Marjorie Winchester Hayes Wallace, M.D.1916-2011 - Page 2
During WWII the army sent her to Hollywood to make hygiene films as the medical consultant in Frank Capra’s studio. She then performed a study on chemically-treated chemical warfare undergarments in women for the Army. The concept was that a carbon-treated undergarment would somehow protect soldiers from chemical weapons. Women must be different so they would test them in women as well. Marjorie wrote a very fine report entitled “Impregnated Women’s Underwear”. Marjorie was disappointed that no one in the Army seemed to notice. After Hollywood, Marjorie was assigned to the Hopkins Medical Corp and stationed in Leyte, Philippines as one of only two female physicians in the entire Pacific Theater.
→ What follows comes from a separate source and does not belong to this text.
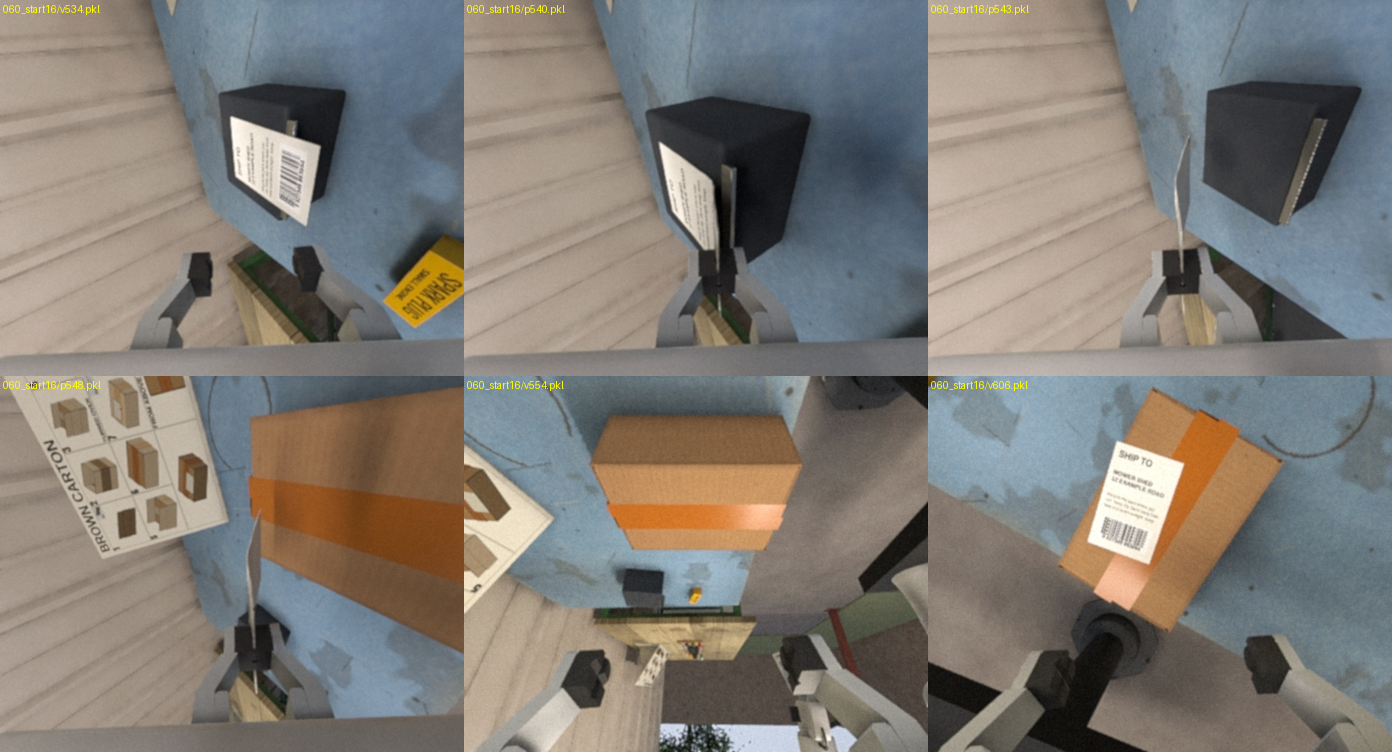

She enjoyed the tropics very much. The British military gave her a baby blue jeep. She was allowed to fly the transport plane when she was transferred to Manila. Part of the planned invasion force of Japan, she worked to prepare for the expected 2,000,000 casualties, if such an invasion took place. Ultimately she was stationed in Tokyo at Saint Luke’s Hospital, known by the locals as San Ruku Hospital. After the war, she was discharged as a major and returned to her training in medicine.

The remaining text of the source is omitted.